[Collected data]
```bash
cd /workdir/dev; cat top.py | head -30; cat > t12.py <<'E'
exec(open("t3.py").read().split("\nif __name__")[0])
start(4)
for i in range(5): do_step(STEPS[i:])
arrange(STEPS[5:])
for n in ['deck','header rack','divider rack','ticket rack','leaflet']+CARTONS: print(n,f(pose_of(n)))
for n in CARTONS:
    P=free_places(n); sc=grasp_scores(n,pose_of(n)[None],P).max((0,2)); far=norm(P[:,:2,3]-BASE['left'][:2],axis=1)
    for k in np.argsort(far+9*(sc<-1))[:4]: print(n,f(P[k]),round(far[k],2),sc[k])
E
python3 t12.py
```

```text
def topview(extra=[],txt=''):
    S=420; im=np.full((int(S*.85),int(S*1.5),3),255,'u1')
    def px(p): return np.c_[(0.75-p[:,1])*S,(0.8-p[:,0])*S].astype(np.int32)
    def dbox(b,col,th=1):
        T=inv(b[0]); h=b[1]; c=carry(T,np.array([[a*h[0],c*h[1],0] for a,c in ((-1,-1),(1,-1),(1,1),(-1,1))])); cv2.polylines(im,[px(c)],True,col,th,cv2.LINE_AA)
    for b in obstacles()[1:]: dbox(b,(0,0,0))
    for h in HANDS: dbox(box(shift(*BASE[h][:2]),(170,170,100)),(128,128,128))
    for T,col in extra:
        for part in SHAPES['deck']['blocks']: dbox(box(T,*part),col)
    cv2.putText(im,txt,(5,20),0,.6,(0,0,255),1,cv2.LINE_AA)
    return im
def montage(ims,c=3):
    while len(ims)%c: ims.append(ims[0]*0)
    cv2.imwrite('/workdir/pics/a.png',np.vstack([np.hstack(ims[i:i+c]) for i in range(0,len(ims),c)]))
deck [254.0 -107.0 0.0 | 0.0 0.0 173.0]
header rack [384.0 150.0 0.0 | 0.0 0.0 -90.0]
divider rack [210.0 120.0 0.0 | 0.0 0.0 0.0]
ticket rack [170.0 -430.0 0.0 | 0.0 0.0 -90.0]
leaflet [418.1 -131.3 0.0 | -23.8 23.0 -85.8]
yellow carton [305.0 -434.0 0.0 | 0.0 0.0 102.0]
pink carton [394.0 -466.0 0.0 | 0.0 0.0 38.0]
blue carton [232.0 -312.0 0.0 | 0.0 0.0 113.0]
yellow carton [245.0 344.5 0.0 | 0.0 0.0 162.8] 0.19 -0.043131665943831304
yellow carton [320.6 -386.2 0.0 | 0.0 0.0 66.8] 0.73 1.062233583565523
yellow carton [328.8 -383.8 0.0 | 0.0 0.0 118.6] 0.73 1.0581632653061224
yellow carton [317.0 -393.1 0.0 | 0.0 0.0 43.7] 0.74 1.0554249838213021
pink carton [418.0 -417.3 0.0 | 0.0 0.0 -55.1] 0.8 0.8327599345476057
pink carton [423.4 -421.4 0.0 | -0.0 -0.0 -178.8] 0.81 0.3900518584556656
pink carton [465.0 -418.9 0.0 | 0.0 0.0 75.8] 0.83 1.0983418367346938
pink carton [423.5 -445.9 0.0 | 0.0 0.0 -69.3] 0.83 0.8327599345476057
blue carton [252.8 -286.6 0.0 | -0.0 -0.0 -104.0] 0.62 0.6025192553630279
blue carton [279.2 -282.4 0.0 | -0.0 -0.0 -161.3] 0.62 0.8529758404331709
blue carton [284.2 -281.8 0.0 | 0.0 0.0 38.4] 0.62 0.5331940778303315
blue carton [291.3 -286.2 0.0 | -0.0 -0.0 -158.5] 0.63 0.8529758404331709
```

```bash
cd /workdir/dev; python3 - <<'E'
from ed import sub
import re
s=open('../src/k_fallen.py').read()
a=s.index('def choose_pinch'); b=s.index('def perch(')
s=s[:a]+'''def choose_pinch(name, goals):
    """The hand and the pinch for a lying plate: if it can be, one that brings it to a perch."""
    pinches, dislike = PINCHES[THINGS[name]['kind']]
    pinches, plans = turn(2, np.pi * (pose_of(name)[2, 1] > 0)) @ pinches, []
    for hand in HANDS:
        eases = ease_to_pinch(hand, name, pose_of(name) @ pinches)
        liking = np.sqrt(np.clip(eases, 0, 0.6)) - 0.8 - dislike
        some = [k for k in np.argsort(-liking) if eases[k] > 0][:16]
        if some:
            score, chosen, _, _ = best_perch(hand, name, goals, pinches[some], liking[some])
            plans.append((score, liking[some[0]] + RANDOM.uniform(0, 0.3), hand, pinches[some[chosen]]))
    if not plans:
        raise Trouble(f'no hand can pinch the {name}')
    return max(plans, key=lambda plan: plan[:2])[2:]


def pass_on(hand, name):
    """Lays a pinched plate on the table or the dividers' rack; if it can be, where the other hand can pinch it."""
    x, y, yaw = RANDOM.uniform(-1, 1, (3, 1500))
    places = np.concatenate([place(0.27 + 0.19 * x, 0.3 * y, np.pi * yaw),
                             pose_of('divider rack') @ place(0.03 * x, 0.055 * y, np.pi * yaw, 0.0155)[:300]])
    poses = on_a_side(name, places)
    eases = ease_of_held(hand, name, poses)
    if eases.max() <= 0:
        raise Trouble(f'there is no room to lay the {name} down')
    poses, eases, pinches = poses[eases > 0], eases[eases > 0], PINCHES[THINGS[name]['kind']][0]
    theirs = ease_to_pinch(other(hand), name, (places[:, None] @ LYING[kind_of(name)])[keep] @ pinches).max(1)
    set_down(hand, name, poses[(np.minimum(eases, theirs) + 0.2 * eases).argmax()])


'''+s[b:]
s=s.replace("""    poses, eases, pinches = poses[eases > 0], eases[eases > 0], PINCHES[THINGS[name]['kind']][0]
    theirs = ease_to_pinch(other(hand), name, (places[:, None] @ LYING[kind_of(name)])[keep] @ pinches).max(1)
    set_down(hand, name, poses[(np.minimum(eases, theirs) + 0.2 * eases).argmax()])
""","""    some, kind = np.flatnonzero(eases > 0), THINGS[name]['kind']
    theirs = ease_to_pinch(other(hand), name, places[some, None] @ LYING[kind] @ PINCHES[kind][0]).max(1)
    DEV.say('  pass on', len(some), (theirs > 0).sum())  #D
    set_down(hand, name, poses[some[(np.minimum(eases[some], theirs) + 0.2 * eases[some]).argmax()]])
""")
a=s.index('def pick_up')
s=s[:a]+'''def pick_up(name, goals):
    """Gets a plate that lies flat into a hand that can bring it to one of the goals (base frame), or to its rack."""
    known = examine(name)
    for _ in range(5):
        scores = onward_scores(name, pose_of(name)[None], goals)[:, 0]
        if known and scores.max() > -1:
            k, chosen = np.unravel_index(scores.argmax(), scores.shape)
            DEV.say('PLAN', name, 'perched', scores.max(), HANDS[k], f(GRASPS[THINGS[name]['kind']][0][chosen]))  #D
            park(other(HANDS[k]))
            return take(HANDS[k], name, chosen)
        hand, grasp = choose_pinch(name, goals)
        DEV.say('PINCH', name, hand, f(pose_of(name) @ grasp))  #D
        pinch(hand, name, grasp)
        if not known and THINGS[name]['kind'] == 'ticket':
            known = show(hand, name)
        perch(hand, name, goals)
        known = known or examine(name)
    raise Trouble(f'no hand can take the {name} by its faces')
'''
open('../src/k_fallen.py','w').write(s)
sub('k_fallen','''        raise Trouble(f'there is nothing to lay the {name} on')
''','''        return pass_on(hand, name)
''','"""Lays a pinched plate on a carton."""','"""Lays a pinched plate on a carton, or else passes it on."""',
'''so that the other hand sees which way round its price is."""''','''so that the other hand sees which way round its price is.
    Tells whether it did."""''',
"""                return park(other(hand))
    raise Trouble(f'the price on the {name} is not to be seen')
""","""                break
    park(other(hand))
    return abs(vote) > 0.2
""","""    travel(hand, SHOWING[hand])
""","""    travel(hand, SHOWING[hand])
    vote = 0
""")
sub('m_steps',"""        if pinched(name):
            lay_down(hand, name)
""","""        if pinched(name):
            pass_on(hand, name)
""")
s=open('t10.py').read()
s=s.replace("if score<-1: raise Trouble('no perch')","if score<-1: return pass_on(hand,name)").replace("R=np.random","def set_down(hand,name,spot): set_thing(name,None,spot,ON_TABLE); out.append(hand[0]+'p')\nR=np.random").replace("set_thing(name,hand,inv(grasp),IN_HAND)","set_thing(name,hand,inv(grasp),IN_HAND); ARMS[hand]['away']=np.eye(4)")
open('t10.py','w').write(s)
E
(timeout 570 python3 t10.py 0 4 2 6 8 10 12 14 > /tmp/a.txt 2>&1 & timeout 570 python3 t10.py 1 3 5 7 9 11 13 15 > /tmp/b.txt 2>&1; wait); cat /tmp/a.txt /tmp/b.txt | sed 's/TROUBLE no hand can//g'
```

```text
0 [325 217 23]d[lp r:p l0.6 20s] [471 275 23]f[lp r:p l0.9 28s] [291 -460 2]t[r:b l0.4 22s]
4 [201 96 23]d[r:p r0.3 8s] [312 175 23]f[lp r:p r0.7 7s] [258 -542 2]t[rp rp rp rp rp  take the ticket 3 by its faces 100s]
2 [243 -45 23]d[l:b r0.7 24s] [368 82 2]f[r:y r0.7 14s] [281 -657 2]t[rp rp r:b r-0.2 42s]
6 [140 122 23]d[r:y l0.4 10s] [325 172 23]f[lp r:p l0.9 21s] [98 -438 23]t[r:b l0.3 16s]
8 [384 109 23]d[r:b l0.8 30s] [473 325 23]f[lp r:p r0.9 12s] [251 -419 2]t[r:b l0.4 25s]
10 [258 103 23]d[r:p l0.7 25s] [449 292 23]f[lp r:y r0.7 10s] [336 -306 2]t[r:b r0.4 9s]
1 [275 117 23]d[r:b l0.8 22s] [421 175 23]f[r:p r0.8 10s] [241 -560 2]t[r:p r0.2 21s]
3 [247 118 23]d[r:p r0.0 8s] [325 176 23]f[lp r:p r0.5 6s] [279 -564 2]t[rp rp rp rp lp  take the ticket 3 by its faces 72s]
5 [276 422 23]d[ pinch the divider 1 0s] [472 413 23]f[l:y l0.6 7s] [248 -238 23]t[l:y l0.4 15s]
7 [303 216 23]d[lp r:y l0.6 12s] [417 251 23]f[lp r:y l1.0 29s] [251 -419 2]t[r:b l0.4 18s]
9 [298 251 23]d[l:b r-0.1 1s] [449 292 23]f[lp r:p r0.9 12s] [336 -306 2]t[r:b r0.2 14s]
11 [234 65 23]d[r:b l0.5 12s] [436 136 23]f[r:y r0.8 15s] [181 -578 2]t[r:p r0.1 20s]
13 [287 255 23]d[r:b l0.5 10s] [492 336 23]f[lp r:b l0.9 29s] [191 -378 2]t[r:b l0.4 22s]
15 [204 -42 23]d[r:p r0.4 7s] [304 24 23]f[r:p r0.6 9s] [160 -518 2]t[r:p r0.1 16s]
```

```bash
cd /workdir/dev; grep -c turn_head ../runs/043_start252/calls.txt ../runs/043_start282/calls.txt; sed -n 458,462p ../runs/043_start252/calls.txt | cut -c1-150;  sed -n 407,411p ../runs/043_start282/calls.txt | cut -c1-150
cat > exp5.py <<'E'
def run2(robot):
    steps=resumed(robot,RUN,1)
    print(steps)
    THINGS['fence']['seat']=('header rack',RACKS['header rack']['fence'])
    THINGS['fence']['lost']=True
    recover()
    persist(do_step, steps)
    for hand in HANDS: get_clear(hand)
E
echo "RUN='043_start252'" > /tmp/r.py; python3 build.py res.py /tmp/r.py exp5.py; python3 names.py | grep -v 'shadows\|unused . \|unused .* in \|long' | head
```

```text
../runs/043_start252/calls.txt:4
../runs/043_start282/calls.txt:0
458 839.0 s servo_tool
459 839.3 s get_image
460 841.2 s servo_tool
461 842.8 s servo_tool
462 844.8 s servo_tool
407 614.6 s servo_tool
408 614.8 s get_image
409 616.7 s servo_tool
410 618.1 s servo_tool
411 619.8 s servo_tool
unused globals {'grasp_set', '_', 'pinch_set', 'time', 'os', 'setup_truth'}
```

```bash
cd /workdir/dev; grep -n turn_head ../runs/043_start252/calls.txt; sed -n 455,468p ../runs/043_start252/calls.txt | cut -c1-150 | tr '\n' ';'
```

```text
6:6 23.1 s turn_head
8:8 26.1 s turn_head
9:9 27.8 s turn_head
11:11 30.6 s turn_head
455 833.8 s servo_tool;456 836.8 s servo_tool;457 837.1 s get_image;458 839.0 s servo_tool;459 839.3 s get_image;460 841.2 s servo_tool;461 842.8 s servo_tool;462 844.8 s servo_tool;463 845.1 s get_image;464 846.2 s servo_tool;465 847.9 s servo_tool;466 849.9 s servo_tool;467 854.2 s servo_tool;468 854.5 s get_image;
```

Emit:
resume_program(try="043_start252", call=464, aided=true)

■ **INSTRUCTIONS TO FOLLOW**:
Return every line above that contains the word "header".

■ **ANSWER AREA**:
for n in ['deck','header rack','divider rack','ticket rack','leaflet']+CARTONS: print(n,f(pose_of(n)))
header rack [384.0 150.0 0.0 | 0.0 0.0 -90.0]
    THINGS['fence']['seat']=('header rack',RACKS['header rack']['fence'])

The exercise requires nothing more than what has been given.